Our collection has grown again, but now these things we've saved for are once again in jeopardy.

Yesterday they announced that we are in a recession. I'm still not sure who They are, I missed that one. The Feds I'm guessing. As most everyone already knows we are in a lot of trouble. Rising fuel costs hurt us all. The credit crisis and the sub-prime crisis are sweeping the nation and the world. We are feeling its effects everywhere. Our wallets and pocket books have less to offer, even the people who are standing on the side of the streets with their signs are feeling it.

As my hospital bills slowly add up we are definitely feeling the crunch.
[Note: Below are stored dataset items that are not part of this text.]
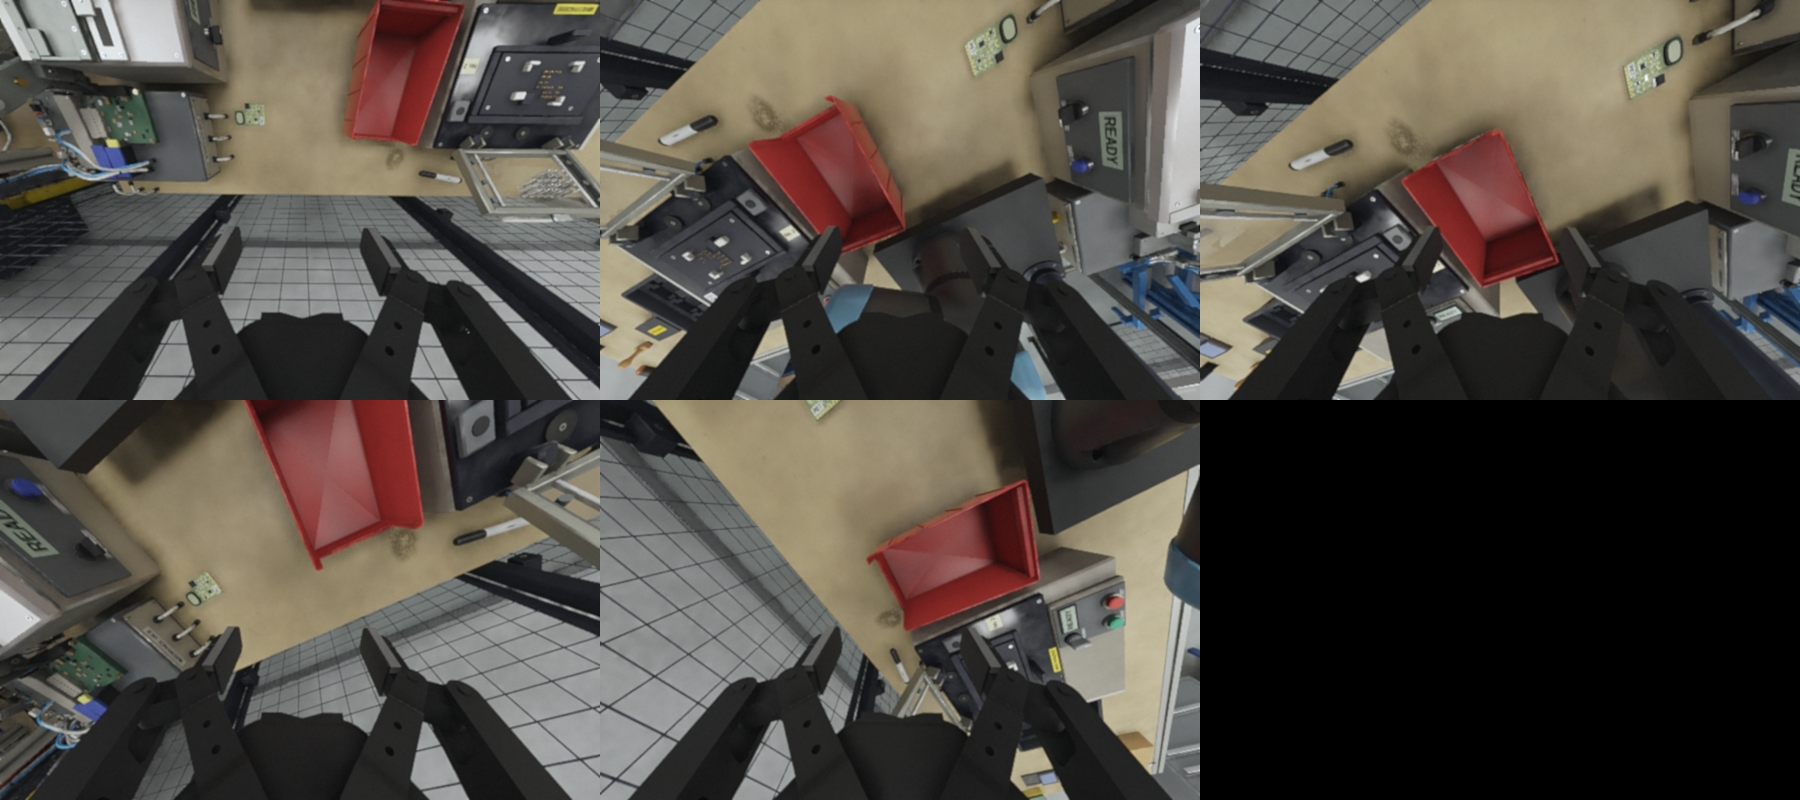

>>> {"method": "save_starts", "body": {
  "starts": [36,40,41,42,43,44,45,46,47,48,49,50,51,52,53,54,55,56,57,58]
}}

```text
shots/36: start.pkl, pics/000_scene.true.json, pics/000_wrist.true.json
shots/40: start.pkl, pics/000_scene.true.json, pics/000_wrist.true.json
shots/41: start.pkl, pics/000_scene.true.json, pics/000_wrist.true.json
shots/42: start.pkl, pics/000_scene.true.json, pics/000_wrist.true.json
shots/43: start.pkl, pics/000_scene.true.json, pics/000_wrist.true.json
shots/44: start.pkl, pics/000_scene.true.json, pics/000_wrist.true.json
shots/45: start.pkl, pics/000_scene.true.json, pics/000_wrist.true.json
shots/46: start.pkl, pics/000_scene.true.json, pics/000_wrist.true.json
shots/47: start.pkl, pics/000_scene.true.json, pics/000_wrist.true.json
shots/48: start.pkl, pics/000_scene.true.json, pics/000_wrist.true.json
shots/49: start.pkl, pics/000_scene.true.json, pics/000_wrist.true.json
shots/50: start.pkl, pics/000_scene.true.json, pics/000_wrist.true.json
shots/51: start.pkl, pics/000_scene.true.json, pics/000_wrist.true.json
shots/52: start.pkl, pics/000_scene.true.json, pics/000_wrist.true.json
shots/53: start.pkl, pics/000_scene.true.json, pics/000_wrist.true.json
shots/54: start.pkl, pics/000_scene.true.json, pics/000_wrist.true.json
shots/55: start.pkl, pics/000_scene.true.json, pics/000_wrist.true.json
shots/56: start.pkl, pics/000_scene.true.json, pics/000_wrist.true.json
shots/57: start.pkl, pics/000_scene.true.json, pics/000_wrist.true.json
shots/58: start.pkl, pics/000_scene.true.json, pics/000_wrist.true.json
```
Just as we start to gain a little ground then something else comes up. The car payment is due, or there is an unplanned visit to the dentist office, or we have to buy groceries. They are little things and they are big things.

I can't say that the little money my mom left us hasn't helped; we haven't spent it, we've just invested it. Maybe someday it will pay off. Right now it's still way too early to tell. But we haven't lost anything either. If we sell anything we're just turning cash back into cash. And we were collecting and saving for a rainy day to begin with. These days it's starting to pour.

In the last several years we have managed to buy a few items that will bring us something more. I am thankful that on ocassion I can take 20 pieces of silver to the coin guy and make a buck or two, and not have it taken away from me by thieves. Or the bank.